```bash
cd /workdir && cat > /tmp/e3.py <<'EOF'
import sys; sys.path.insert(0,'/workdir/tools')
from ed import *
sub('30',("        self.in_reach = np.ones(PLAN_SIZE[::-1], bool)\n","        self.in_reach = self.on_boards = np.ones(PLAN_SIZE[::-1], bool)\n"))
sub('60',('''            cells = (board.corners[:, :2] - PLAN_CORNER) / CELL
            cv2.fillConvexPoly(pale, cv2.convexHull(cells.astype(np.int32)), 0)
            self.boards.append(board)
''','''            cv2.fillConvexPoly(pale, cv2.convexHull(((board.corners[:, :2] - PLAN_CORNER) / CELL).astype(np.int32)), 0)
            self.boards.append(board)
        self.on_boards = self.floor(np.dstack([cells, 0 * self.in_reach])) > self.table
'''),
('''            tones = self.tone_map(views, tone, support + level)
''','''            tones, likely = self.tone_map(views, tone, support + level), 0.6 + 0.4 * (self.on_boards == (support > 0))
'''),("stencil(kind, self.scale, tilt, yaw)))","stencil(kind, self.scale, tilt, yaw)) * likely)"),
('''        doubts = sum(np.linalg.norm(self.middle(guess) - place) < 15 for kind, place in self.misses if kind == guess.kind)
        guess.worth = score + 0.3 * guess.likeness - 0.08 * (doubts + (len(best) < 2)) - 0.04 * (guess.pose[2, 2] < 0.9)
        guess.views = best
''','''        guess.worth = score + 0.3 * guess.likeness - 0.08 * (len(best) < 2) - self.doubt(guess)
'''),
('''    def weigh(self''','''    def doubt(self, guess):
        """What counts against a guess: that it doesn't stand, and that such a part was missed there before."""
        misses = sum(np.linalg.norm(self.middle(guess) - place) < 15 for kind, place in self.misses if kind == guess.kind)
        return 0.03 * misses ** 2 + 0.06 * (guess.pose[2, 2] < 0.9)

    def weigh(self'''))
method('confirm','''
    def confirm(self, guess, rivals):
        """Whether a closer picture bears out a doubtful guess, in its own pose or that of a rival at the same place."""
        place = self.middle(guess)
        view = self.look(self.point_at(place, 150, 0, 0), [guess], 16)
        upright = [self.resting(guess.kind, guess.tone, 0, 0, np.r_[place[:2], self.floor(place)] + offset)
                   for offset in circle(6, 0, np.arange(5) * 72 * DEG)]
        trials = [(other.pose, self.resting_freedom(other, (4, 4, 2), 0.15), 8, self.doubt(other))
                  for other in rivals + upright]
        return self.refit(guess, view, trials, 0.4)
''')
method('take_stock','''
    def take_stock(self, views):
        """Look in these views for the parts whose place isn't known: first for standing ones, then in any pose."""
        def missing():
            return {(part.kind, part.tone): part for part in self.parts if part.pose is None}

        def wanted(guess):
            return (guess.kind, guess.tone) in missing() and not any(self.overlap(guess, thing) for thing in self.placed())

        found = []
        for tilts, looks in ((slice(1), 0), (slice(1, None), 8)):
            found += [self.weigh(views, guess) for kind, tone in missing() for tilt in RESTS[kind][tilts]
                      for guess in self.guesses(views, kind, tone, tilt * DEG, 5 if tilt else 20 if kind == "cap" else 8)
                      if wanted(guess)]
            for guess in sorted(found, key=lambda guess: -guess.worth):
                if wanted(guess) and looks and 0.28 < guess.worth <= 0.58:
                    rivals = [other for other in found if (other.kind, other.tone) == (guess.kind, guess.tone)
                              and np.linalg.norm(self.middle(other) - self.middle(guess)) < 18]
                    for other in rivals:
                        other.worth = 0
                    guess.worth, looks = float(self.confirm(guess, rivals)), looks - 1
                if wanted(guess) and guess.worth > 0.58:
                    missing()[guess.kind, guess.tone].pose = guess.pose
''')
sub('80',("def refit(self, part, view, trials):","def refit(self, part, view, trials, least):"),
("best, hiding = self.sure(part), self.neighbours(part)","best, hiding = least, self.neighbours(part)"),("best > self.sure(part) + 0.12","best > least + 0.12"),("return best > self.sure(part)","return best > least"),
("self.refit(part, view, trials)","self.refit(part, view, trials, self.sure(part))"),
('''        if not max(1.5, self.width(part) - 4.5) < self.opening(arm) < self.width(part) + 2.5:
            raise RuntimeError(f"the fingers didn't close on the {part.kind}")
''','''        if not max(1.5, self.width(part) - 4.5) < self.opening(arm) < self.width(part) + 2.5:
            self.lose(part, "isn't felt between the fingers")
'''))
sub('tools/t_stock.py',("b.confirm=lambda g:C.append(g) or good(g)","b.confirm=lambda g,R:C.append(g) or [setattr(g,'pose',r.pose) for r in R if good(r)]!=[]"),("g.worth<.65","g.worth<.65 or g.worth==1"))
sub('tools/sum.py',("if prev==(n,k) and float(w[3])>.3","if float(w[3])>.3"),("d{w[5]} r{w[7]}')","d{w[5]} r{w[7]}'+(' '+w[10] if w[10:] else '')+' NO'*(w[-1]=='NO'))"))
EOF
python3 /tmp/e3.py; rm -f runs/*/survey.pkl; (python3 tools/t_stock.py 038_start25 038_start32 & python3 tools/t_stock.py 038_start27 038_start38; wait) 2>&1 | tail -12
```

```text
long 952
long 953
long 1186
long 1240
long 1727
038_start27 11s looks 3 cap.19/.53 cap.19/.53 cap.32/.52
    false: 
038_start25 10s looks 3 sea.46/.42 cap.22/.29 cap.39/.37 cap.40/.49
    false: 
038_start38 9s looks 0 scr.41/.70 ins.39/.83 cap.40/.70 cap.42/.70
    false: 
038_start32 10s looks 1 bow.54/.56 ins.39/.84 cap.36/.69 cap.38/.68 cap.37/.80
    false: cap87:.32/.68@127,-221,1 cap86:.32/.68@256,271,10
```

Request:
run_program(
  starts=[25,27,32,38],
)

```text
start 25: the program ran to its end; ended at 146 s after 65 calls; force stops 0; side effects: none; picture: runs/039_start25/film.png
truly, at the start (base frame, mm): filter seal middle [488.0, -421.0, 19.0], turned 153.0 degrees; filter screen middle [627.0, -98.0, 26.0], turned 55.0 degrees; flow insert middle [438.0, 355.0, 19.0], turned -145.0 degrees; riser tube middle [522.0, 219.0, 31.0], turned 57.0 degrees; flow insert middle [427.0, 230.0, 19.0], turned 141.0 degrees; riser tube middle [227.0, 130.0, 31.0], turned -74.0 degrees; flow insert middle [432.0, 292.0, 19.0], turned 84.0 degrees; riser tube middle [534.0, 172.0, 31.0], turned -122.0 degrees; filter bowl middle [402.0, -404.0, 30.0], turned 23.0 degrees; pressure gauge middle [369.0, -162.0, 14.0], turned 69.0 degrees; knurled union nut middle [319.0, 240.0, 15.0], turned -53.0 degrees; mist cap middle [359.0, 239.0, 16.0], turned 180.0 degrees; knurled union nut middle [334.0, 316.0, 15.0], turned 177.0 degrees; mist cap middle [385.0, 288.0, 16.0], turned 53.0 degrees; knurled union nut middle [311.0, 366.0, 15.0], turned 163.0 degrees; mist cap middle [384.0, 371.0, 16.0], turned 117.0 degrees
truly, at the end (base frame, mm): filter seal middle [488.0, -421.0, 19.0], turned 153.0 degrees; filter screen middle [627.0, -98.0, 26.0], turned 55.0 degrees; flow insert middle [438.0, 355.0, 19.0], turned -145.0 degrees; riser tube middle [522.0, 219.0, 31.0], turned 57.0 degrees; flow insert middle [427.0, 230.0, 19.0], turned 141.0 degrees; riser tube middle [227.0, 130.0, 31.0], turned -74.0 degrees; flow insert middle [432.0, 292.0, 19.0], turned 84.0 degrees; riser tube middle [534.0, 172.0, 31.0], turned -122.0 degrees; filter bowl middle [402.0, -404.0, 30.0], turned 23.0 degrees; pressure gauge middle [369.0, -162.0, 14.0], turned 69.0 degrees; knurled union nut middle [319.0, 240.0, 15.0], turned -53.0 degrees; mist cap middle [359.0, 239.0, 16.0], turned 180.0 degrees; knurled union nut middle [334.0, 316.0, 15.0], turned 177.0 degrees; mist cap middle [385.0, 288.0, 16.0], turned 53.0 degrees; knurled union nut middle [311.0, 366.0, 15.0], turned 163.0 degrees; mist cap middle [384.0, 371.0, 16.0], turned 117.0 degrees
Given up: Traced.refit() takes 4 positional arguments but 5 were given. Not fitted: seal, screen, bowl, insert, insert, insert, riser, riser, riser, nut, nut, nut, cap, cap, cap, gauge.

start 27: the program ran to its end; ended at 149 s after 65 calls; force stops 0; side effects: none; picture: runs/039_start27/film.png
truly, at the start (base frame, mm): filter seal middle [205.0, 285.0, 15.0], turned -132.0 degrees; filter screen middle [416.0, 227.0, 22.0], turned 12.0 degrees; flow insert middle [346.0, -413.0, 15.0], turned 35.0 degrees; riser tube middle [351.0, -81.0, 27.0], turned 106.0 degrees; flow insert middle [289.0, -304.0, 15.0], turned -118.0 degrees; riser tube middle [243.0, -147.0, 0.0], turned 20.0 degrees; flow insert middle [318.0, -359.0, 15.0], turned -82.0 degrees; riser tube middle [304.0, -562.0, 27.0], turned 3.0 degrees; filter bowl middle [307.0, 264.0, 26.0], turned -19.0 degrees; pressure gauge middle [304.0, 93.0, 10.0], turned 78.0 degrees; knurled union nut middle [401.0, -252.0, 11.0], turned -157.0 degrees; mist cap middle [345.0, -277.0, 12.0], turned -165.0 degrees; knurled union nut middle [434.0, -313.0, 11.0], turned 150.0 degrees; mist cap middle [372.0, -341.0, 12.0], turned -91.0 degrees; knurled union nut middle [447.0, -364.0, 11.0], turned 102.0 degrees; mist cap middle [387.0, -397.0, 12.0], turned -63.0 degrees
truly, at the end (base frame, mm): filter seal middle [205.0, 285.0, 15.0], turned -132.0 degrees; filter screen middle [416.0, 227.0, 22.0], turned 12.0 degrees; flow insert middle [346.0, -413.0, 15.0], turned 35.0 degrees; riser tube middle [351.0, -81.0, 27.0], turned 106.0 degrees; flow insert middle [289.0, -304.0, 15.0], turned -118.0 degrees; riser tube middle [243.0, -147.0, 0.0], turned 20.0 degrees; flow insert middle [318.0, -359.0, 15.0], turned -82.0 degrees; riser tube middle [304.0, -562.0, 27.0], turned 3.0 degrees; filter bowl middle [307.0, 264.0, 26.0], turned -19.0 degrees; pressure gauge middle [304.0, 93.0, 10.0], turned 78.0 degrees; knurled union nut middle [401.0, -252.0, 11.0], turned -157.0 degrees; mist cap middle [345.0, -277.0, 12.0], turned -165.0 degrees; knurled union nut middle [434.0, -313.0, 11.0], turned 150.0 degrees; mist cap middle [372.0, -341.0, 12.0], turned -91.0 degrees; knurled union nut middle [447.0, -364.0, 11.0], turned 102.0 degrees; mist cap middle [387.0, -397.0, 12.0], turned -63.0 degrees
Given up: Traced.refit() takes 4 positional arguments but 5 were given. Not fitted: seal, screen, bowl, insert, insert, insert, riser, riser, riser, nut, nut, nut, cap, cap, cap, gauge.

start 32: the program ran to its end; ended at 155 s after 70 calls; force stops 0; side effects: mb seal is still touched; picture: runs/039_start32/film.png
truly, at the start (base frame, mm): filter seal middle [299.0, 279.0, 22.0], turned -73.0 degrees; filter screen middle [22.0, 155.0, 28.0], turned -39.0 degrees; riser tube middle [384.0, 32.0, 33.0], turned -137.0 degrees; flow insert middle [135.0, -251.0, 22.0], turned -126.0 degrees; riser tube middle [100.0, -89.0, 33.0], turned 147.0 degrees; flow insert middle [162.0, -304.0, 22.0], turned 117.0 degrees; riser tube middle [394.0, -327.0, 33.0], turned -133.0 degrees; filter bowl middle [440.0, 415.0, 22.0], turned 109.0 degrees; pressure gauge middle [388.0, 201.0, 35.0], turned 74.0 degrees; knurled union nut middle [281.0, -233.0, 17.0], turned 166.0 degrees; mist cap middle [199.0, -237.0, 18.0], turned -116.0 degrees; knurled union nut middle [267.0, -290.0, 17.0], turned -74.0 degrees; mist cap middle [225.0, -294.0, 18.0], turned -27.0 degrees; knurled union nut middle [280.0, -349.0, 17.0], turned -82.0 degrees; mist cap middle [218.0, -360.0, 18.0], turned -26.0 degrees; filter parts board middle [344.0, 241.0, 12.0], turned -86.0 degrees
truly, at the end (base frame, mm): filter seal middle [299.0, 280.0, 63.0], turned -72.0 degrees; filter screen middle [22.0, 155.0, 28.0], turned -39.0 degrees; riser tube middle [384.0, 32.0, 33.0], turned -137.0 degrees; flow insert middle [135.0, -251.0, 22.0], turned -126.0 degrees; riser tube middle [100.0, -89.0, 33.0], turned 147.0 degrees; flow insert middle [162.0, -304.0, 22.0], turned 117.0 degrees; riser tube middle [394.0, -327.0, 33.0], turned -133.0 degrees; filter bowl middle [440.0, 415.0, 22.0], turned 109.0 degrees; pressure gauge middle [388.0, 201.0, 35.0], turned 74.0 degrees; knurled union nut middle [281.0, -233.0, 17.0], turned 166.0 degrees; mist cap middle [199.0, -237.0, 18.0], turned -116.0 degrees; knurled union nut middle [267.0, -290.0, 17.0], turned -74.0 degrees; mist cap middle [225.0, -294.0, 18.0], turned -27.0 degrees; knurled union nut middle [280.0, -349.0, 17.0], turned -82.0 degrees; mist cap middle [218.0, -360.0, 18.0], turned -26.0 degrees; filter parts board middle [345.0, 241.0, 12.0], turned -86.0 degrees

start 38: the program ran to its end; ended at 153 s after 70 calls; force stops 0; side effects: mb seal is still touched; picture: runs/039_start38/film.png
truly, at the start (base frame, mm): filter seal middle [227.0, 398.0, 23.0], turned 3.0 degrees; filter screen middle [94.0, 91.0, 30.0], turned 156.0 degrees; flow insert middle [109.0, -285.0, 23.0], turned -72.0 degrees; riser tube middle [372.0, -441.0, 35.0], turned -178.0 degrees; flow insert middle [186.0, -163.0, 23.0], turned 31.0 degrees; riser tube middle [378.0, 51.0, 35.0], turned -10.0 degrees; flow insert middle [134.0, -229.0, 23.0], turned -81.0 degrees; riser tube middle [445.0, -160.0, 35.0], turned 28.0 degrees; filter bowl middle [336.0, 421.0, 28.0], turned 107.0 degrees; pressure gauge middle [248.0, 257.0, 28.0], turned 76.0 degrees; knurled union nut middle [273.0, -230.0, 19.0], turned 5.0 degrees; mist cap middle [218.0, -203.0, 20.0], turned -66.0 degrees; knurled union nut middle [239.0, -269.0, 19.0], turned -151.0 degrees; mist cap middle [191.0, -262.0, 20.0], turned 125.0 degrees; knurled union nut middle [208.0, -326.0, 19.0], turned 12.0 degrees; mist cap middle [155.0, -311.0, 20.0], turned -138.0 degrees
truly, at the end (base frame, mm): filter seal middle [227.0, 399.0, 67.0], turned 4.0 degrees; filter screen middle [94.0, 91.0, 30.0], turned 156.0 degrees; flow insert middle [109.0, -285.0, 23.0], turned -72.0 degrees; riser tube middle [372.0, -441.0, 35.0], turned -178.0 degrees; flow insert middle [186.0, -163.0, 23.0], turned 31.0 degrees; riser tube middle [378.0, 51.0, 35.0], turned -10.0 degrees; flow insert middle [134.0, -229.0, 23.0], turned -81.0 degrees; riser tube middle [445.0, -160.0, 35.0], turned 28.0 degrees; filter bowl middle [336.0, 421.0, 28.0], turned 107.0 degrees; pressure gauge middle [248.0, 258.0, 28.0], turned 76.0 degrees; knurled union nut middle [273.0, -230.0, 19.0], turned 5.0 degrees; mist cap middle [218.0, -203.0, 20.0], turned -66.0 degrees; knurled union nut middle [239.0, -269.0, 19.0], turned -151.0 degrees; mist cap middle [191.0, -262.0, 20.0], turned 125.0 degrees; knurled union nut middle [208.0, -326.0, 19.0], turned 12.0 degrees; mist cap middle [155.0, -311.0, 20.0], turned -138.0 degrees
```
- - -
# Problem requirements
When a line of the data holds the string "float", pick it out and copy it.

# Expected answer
                    guess.worth, looks = float(self.confirm(guess, rivals)), looks - 1
sub('tools/sum.py',("if prev==(n,k) and float(w[3])>.3","if float(w[3])>.3"),("d{w[5]} r{w[7]}')","d{w[5]} r{w[7]}'+(' '+w[10] if w[10:] else '')+' NO'*(w[-1]=='NO'))"))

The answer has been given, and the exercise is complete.